Many decision and optimization problems on graphs and databases can be expressed in the language of logic. Meta-algorithms are algorithms that are not restricted to one particular problem. They can solve all problems that can be expressed by certain logical formulas, which makes them a very flexible tool.Several such meta-algorithms are already known. For first order logic the corresponding problems can be solved on certain graph classes as long as the graph classes have specific structural properties. For the more powerful monadic second order logic such algorithms exist, too, but work only on more restricted graph classes.In counting problems the number and sizes of sets play an important role.

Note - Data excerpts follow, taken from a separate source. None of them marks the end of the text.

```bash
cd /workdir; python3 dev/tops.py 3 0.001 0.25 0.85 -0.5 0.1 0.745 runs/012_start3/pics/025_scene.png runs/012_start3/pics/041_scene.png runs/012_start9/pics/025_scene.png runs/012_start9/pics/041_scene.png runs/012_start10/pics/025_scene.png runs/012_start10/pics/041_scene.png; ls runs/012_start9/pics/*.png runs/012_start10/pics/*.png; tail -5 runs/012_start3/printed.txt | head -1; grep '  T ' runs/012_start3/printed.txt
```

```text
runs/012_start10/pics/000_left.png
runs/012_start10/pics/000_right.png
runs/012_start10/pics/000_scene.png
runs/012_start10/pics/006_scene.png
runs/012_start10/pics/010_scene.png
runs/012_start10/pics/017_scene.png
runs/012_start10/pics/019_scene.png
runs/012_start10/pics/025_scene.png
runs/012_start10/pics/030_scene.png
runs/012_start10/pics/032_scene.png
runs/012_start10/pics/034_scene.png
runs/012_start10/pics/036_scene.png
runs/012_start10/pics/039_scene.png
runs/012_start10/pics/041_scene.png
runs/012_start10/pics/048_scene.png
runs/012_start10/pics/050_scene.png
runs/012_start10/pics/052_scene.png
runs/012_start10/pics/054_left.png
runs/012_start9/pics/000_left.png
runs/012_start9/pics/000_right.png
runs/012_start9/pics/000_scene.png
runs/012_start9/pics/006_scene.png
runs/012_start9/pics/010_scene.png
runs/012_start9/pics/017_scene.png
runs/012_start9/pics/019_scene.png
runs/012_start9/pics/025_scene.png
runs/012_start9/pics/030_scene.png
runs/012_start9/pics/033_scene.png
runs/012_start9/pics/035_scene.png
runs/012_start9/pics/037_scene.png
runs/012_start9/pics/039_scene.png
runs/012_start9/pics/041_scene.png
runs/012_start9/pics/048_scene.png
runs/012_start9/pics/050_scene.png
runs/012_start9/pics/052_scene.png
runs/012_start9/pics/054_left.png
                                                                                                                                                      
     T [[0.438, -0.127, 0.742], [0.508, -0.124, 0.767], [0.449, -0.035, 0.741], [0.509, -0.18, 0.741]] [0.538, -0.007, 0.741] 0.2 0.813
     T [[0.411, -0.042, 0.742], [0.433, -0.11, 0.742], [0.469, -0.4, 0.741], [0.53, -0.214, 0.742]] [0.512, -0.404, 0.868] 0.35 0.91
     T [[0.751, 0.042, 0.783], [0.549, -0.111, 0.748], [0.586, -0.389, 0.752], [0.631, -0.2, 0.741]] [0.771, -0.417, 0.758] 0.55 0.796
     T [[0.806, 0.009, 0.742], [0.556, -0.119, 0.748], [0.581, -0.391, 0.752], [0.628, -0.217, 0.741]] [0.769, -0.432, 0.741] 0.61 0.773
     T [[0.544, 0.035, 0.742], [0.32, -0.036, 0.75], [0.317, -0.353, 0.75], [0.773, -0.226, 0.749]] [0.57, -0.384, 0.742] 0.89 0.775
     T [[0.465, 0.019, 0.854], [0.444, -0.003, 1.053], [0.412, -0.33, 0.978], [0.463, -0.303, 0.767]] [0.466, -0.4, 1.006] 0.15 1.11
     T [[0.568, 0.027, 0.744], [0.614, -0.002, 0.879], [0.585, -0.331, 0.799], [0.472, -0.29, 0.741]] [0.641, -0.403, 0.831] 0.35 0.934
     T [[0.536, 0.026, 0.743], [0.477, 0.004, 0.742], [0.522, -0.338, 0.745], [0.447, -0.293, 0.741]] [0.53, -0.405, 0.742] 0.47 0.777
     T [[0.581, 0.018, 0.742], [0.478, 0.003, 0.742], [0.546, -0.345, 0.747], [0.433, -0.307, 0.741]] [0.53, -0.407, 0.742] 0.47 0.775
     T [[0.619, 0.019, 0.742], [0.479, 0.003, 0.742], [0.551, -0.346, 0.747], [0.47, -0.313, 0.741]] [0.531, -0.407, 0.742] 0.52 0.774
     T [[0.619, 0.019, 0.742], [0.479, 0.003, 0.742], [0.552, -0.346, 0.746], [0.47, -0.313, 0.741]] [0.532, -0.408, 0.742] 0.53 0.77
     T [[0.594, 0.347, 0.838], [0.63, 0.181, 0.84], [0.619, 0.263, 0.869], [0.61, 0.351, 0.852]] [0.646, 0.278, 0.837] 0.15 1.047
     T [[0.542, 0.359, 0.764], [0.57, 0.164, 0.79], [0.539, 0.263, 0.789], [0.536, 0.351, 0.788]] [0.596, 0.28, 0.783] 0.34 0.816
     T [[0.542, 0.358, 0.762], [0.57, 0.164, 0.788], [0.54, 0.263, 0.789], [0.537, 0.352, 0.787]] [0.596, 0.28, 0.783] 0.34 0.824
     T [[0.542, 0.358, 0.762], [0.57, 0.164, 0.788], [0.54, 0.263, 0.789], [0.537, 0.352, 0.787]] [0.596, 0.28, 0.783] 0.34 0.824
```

Such problems cannot be expressed in first order logic or only in a restricted way, but are practically highly relevant. To model counting problems it is possible to define corresponding counting logics. In the last years some results were achieved in this area, but many questions are still open.The goal of this project is to investigate which counting problems can be solved on what graph classes by efficient meta-algorithms. Here we want to distinguish between exact and approximate counting and also work on related problems like enumeration. Besides designing efficient algorithms we also want to find matching lower bounds. This line of research will be initiated by the following three problems that form a corner stone of the project:We consider a powerful counting logic, for which we already know that efficient evaluation is impossible even on very restricted graph classes. We want to design an efficient approximate evaluation algorithm for this logic.Furthermore we want to find meta-algorithms for counting problems with parity conditions by investigating first order logic with modulo counting.The partial dominating set problem is to find a set of vertices that dominate half of the graph. We investigate a counting logic that ispowerful enough to handle this and similar problems. In that way we want efficiently to solve several domination- and covering problems on graph classes that are as general as possible.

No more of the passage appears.